Welcome back to this series on visions of the future of education technology.
In my last post, I gave an overview of the “Stay the Course” vision. This vision is shared by those who believe that education technology is basically on the right track and should naturally take a lower priority than the “core” reform topics of teacher and leader recruitment and retention, and standards and accountability.
Now I’d like to look at the polar opposite of the “Stay the Course” vision. It’s called “Wholesale Transformation.”
This vision is radical. It presupposes a fundamental shift in education from a teacher-centric to a student-centric model, with effects on nearly every element of the system. Here’s how the Parthenon Group, in a report for the Stupski and Carnegie Foundations, describes it:
Personalized learning enables each student to take a customized path toward meeting high level standards. Flexible uses of time and space allow differentiated approaches to content, assessment, pacing, and learning style. This level of personalization, when combined with world-class standards, performance-based assessment, anytime/anywhere learning, deep student engagement and agency, and a comprehensive system of supports, is referred to as next generation learning (NGL).
Similarly, Fiona O’Carroll (at the Aspen Ideas Festival discussion referenced in earlier posts) explains Houghton Mifflin Harcourt’s vision for the future of learning:
Our model is a learner-centric model, really looking at connecting peers to peers, peers with teachers with mentors, in a social learning collaborative experience, and also facilitating the learner to become the producer as well as the consumer, which we would see as a huge shift.
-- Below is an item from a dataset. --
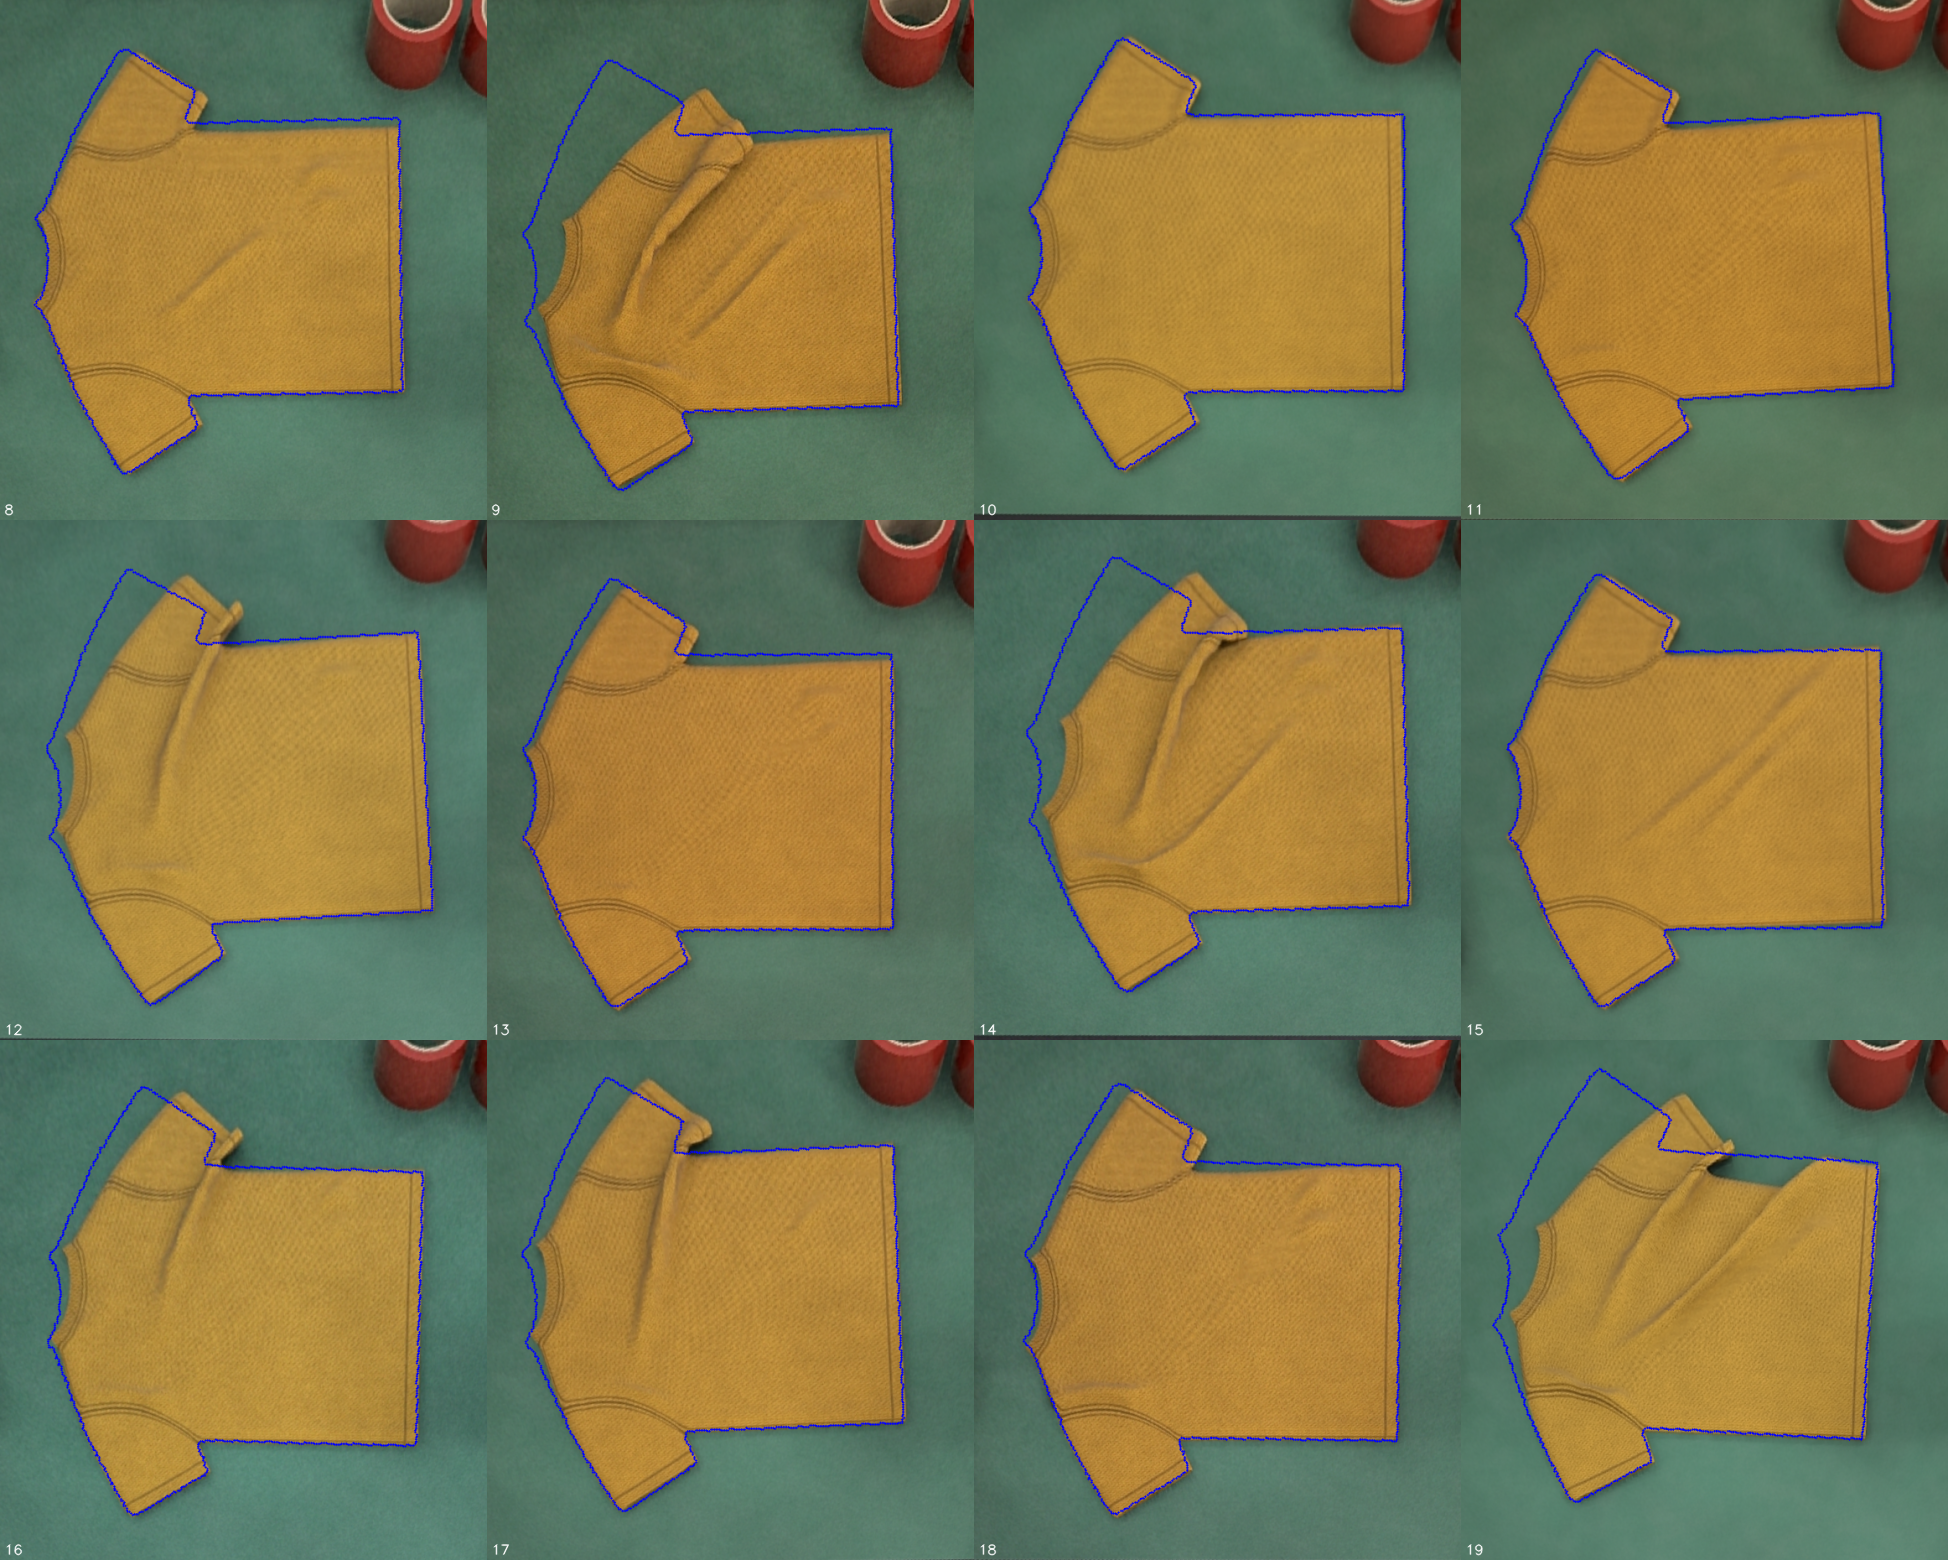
Predicated on that is we certainly have a vision in the future of a one-to-one experience … what we mean by that is students have access to a device all the time, to deliver on that actual vision.
Not only will NGL make learning more effective, advocates say, but it will also save districts money. As O’Connell put it:
I think this time there’s a perfect storm. I think that budget pressure, is really good, frankly because it’s going to force innovation. If we look back at history, that’s typically what’s happened.
Parthenon similarly includes cost savings or cost neutrality as a key element of NGL.
Both Parthenon and Ted Mitchell (O’Carroll’s co-discussant at Aspen) cite School of One in New York City as an example of this vision in action. So here are the five challenges I’d submit to the proponents of NGL and the Wholesale Transformation model:
- How do teachers preserve a classroom culture of high expectations when students are working at their own pace? In my experience, great teachers have an exceptional ability to set a high standard and create the expectation that each student will meet it. This tends to be reinforced by peer pressure — “If all my other peers really believe that they can master geometric proofs, then why can’t I?”
- What exactly is the role of teachers in NGL? Most importantly, do they direct and manage personalized curricular programs for all their students? If so, how we prepare teachers to handle this responsibility — which is arguably more, not less, difficult than managing a class of students all working on the same material?
- What would NGL science or literature education look like? If science is hands-on and inquiry-based, in what kinds of cases would it be feasible or appropriate for technology to personalize instruction? For literature, how can teachers encourage group discussion in a learner-centric environment?
- How much time is appropriate for students to be spending with their devices at school every day, especially in the earlier grades?
- How can we be certain that budget-induced innovations that O’Carroll refers to will be good innovations? It is more difficult than she suggests to find historical examples of budget difficulties in education; spending has been on a steady rise across the board over the last century.
This reminds me of an apt quote by Thomas Friedman in his Aspen appearance this year. Discussing the current budget-cutting plans, he said:
If you cut without a plan, you can hit a big artery. You can blow a huge artery. And that’s the scariest thing going on right now, is that we are having a debate about cutting without any plan of where we’re going.
The way I see it, there are “easy” strategies use technology to cut costs, which involve creating new systems that reduce time spent on administrative tasks like taking attendance or that reduce the cost of digital textbooks. And then there are “hard” strategies — using it to replace labor and reduce HR expenses. I think that there’s still a good amount of thinking yet to be done about which of the strategies that districts would be wise to employ, and what they would actually look like.